Baru-baru ini, harga tungsten mengalami lonjakan bersejarah. Pada awal Maret 2026, harga bubuk tungsten telah melonjak hampir 5 kali lipat dibandingkan tahun lalu, dan harga konsentrat tungsten hitam telah meningkat lebih dari 550%, menjadikannya bintang paling terang di sektor logam non-besi. Tren kenaikan ini bukan merupakan spekulasi jangka pendek, namun didorong oleh kesenjangan besar yang disebabkan oleh kontraksi pasokan dan ledakan permintaan. Hal ini tidak hanya mengubah pola rantai industri tungsten, namun juga membawa dampak berantai pada industri alat pengeboran yang mengandalkan bahan mentah tungsten, seperti mata bor tricone.
Dikenal sebagai "gigi industri", tungsten memiliki ciri kekerasan dan ketahanan aus yang tinggi, dan merupakan bahan baku inti karbida semen, yang merupakan komponen kunci mata bor tricone dan alat pengeboran lainnya. Sebagai peralatan inti untuk pengeboran dan penambangan minyak, mata bor tricone memerlukan tungsten karbida dalam jumlah besar untuk mahkota dan bagian tahan ausnya. Biaya bahan baku tungsten menyumbang 15%-25% dari biaya produksi alat pengeboran. Lonjakan harga tungsten yang terus menerus secara langsung meningkatkan ambang batas produksi alat pengeboran.
Logika inti dari putaran kenaikan harga tungsten ini adalah ketidakseimbangan antara penawaran dan permintaan: di sisi penawaran, kuota penambangan bijih tungsten dalam negeri telah diperketat, pengawasan lingkungan menjadi lebih ketat, sejumlah besar tambang kecil dan menengah telah ditarik, pelepasan kapasitas produksi baru di luar negeri berjalan lambat, dan ditambah dengan pengetatan kontrol ekspor, pasokan tungsten global tetap terbatas; Di sisi permintaan, permintaan di bidang-bidang yang sedang berkembang seperti kawat tungsten fotovoltaik, penimbunan militer, dan semikonduktor telah melonjak, sementara permintaan akan peralatan pengeboran dan peralatan pemotong tradisional terus pulih, sehingga semakin memperkuat kontradiksi pasokan-permintaan.

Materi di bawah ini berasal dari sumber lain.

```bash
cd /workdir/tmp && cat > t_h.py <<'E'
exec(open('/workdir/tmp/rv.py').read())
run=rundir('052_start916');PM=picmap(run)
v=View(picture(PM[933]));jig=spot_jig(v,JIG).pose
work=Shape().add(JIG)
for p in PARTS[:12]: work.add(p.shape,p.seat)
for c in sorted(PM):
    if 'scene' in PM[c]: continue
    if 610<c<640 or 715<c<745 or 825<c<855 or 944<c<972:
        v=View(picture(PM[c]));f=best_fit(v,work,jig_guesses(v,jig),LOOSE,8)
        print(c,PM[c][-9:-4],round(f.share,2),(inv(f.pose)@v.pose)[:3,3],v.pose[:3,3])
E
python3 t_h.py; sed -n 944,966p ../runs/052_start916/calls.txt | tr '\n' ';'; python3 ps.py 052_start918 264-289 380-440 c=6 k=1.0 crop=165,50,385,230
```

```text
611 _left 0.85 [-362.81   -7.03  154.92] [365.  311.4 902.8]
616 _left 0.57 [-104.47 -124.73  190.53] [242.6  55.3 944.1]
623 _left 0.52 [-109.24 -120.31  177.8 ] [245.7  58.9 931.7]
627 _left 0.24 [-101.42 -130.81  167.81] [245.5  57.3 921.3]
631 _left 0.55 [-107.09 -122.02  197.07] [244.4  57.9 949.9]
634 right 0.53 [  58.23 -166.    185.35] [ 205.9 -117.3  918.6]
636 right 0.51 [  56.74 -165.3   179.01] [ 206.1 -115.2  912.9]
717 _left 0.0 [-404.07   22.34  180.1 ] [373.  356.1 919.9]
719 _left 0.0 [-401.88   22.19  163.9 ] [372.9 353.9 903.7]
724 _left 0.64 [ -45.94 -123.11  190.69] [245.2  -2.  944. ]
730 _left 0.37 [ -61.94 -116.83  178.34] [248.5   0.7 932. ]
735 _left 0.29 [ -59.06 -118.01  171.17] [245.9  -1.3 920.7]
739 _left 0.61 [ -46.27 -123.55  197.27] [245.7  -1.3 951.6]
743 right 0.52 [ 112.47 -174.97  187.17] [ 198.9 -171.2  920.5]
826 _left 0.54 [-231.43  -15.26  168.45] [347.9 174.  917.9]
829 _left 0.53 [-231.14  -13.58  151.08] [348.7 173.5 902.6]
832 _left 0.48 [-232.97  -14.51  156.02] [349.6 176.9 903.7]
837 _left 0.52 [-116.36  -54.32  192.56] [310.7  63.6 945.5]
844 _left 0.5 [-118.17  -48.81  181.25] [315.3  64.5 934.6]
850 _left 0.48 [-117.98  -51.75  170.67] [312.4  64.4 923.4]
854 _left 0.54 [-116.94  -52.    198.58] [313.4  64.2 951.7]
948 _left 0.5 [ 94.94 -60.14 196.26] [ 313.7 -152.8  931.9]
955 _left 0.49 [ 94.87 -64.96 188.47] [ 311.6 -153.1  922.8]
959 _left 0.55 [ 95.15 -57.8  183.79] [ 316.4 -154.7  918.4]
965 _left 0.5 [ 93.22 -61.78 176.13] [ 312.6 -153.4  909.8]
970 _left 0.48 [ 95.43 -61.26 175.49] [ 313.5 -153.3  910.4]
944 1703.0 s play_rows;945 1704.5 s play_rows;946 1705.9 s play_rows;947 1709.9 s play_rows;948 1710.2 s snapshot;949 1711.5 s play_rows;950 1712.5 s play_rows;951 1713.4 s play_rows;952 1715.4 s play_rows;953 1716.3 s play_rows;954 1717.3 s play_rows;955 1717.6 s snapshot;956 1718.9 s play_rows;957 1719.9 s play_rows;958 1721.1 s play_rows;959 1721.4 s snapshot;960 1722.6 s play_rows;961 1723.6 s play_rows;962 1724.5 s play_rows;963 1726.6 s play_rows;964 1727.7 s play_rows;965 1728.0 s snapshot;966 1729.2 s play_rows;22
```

Untuksedikit triconedan perusahaan alat pengeboran lainnya, lonjakan harga tungsten telah membawa tekanan ganda: di satu sisi, biaya produksi meningkat secara signifikan, beberapa produsen alat pengeboran skala kecil dan menengah mengalami inversi biaya, yang mengakibatkan pengurangan produksi dan penundaan pesanan; di sisi lain, sebagai barang habis pakai, peralatan pengeboran menghadapi persaingan pasar yang ketat, dan perusahaan sulit untuk mengalihkan semua tekanan biaya ke sektor hilir, yang menyebabkan tekanan terus-menerus pada margin laba kotor.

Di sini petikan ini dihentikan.